I'm not sure if what I've offered will help, but its worth a try.
Even after carefully rearranging all the parsers it seems impossible to get this particular error to bubble up to the top.
Yes, I've found it impossible to force attoparsec to fail a parse. I think that is intended as a feature.
I don't know about a "feature", but I tried adding polyparse-style commit semantics to attoparsec and couldn't do so without making it rather noticeably slower.
The thing is, as soon as I see an unexpected suffix I know I can fail entirely right there, with exactly that error msg, but since there's no way to turn off backtracking I think there's no way to do that.

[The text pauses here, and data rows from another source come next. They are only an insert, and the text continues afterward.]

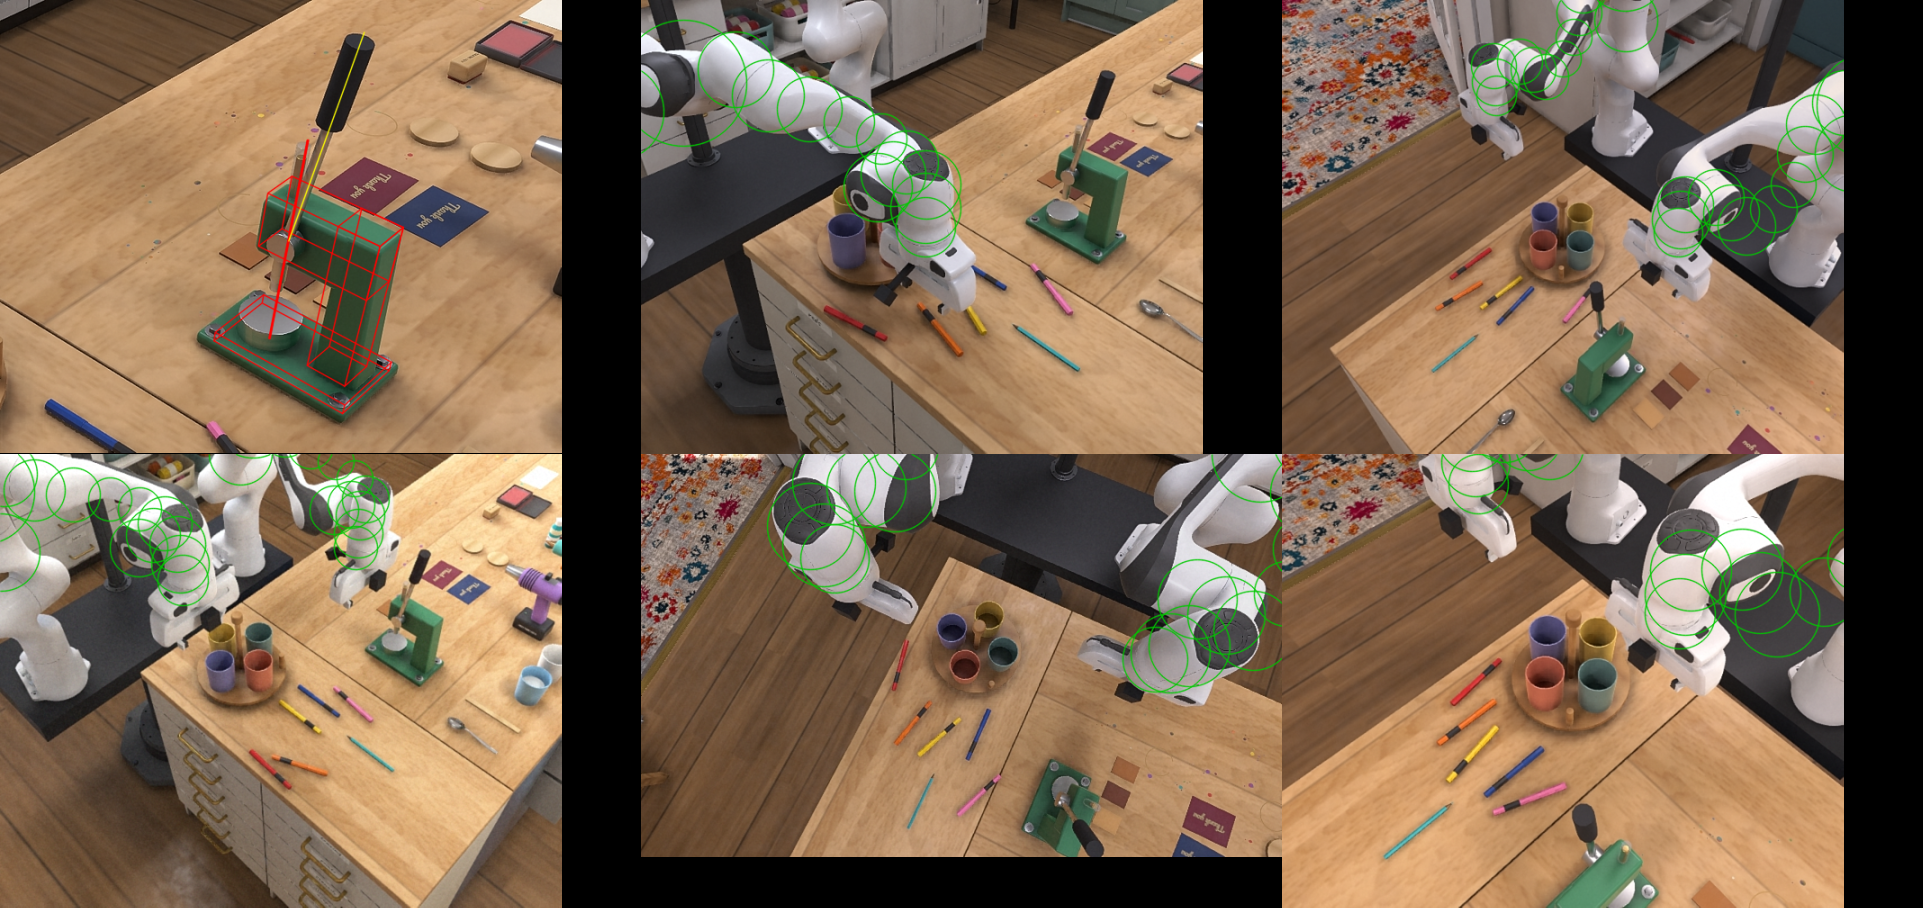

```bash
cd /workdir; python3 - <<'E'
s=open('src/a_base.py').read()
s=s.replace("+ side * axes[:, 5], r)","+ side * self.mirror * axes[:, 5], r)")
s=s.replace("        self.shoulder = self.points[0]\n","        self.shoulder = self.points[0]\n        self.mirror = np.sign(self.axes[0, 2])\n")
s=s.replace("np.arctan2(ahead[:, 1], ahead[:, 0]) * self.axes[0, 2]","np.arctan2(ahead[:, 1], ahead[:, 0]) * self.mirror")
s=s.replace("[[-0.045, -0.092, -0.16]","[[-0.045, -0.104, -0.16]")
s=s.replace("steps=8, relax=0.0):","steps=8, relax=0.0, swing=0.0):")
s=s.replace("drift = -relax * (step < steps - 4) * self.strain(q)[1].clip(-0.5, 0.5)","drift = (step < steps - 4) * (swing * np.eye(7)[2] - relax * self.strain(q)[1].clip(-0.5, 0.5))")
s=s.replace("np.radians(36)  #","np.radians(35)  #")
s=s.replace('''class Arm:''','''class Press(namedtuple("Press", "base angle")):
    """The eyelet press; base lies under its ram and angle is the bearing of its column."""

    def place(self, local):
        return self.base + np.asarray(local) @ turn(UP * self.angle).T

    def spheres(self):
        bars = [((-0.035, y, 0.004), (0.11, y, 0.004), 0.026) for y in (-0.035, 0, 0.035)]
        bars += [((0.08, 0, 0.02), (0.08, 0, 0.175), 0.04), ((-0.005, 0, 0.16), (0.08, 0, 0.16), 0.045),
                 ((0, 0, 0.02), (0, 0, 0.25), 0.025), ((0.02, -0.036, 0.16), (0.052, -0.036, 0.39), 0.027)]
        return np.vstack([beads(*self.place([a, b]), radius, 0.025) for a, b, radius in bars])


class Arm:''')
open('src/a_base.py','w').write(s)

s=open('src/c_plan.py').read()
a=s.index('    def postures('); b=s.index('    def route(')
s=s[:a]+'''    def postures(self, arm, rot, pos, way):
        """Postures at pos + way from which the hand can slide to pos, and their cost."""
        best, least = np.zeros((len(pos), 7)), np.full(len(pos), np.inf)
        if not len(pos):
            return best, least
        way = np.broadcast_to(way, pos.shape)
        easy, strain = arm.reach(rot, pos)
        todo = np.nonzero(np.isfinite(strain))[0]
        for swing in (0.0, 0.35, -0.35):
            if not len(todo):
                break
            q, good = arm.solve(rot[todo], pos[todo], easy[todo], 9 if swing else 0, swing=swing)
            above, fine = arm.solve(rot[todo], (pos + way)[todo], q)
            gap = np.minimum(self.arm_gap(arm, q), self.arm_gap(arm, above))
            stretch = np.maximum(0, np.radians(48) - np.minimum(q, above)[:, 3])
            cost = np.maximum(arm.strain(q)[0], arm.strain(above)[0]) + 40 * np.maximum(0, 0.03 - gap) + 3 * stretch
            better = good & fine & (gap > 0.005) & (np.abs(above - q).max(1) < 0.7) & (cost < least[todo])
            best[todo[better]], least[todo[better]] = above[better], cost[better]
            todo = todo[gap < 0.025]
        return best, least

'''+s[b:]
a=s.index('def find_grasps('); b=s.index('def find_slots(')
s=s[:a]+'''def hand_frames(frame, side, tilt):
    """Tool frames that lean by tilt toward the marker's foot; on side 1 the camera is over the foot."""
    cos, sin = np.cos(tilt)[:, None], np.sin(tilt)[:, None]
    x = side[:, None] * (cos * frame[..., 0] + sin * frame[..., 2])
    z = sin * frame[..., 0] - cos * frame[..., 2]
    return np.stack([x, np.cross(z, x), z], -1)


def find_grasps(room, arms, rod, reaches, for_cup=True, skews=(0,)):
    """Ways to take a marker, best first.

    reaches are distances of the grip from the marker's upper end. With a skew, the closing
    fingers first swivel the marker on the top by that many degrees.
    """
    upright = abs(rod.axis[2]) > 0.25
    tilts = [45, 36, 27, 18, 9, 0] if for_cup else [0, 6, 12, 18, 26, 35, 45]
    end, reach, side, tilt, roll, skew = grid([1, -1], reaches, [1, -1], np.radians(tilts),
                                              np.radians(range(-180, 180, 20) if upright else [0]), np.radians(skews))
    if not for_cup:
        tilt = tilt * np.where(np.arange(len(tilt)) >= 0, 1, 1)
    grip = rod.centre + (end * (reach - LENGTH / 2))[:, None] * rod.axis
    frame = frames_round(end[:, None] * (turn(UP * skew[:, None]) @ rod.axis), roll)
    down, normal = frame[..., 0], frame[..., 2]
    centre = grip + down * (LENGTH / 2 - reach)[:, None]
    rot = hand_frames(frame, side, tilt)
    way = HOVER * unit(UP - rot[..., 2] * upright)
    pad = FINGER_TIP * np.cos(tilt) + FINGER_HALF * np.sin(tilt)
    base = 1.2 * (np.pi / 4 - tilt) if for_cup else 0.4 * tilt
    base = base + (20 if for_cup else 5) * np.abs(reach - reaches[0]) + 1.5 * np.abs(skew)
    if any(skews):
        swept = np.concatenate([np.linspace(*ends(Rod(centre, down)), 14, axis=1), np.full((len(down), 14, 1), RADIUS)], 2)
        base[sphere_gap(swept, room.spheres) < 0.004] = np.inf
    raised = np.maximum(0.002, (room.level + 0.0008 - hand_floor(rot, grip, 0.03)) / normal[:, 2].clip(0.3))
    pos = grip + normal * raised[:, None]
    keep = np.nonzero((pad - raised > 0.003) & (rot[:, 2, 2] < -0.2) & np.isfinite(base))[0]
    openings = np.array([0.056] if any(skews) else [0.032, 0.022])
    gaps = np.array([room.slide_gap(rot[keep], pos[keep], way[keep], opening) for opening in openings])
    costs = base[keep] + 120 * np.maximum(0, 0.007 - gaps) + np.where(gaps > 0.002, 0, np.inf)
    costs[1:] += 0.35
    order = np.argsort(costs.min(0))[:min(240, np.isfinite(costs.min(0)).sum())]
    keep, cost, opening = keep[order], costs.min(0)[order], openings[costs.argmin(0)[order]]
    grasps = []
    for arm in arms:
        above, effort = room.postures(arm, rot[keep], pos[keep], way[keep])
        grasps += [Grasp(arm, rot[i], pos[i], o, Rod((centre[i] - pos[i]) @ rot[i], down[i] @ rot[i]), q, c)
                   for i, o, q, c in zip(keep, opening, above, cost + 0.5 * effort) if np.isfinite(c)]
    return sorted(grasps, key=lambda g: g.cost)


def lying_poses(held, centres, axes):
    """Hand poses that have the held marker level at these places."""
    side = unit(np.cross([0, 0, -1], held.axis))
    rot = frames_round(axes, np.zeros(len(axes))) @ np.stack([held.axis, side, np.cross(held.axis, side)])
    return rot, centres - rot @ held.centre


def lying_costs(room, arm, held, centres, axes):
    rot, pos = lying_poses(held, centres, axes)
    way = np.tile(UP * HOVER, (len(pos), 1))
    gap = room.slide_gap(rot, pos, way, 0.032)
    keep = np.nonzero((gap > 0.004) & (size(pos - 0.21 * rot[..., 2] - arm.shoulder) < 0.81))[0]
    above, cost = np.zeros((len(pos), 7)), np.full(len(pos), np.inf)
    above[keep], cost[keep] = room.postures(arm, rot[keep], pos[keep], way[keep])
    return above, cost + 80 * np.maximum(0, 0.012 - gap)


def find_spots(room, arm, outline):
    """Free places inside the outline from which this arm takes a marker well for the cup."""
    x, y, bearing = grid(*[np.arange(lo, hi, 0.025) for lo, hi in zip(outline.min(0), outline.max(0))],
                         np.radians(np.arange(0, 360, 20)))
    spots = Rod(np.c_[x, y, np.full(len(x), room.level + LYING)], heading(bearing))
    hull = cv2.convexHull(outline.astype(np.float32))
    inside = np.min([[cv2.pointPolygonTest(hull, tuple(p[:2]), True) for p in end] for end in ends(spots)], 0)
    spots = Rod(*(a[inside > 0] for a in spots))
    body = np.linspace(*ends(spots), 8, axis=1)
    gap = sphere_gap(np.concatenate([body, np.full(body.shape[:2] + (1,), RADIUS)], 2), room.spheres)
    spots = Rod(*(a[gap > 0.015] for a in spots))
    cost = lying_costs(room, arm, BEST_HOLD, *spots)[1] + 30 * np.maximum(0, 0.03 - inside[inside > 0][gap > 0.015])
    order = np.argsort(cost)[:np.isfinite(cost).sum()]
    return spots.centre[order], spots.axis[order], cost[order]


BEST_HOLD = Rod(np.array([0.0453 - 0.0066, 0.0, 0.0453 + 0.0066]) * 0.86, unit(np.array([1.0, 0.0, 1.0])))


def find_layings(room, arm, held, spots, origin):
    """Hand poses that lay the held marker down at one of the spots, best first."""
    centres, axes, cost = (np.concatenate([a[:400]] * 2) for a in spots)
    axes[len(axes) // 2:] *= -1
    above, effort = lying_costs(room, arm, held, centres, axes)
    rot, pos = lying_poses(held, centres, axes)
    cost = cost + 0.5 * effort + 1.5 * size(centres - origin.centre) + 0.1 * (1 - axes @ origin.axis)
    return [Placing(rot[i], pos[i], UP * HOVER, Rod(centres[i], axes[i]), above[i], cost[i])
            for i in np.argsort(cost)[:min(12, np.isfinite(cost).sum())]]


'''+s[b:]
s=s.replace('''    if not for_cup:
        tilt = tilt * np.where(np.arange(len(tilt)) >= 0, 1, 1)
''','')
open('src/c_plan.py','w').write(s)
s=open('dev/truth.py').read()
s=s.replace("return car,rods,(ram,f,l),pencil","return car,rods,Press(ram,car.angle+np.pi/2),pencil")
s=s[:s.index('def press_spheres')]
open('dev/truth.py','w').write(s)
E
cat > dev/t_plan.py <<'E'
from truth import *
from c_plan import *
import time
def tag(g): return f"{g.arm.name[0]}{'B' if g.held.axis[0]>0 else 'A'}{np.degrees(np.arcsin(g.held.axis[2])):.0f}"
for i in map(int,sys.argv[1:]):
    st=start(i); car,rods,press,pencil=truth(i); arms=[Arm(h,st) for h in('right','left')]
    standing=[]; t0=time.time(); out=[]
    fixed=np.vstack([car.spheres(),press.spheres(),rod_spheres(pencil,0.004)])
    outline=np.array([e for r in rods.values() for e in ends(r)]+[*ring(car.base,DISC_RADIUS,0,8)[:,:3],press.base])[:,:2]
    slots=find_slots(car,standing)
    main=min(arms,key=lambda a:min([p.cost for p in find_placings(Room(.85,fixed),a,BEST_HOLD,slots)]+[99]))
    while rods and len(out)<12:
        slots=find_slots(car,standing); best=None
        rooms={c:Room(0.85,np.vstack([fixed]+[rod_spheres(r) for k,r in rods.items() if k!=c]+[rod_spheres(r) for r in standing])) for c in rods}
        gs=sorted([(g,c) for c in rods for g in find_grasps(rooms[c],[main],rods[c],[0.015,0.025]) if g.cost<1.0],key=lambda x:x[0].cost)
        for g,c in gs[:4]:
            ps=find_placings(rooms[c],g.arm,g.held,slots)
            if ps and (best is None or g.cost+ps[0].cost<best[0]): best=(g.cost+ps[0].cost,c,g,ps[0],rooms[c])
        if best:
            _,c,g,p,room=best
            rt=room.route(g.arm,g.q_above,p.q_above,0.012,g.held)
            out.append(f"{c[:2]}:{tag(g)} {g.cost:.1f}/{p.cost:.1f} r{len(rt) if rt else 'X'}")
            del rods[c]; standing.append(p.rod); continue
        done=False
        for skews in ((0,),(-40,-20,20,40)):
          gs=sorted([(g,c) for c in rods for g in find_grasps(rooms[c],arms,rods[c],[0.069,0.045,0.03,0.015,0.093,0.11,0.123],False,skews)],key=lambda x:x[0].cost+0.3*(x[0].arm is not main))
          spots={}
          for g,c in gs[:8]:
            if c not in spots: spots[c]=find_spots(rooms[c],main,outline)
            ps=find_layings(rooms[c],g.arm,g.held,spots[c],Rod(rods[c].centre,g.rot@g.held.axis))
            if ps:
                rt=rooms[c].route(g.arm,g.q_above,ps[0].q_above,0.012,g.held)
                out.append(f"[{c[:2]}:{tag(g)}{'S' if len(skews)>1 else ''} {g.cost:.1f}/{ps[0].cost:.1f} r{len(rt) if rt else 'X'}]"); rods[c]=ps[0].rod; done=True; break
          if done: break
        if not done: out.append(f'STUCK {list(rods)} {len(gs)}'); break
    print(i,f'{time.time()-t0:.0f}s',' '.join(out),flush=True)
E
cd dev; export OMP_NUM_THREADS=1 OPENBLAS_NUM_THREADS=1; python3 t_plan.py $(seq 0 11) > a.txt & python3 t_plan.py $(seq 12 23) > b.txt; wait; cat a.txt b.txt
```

Yes, that's my impression.
<snip>
I originally used parsec, but parsing speed is my main bottleneck, so I don't want to give ground there.
We you using Parsec as a token parser or as a Char parser. Obviously the second is going to be slow in comparison to the first.
I've heard some good things about traditional alex+happy... of course it would mean a complete rewrite but might be interesting.
I've user Alex with both Parsec and Happy, where speed was strong secondary goal. Personally I much prefer Parsec; IMO its easier to debug and extend and modify that Happy based parsers. I also know some people prefer Happy.
Has anyone compared the performance of attoparsec vs. alex+happy?
I haven't, nor have I compared those two with alex+parsec. It would be an interesting experiment.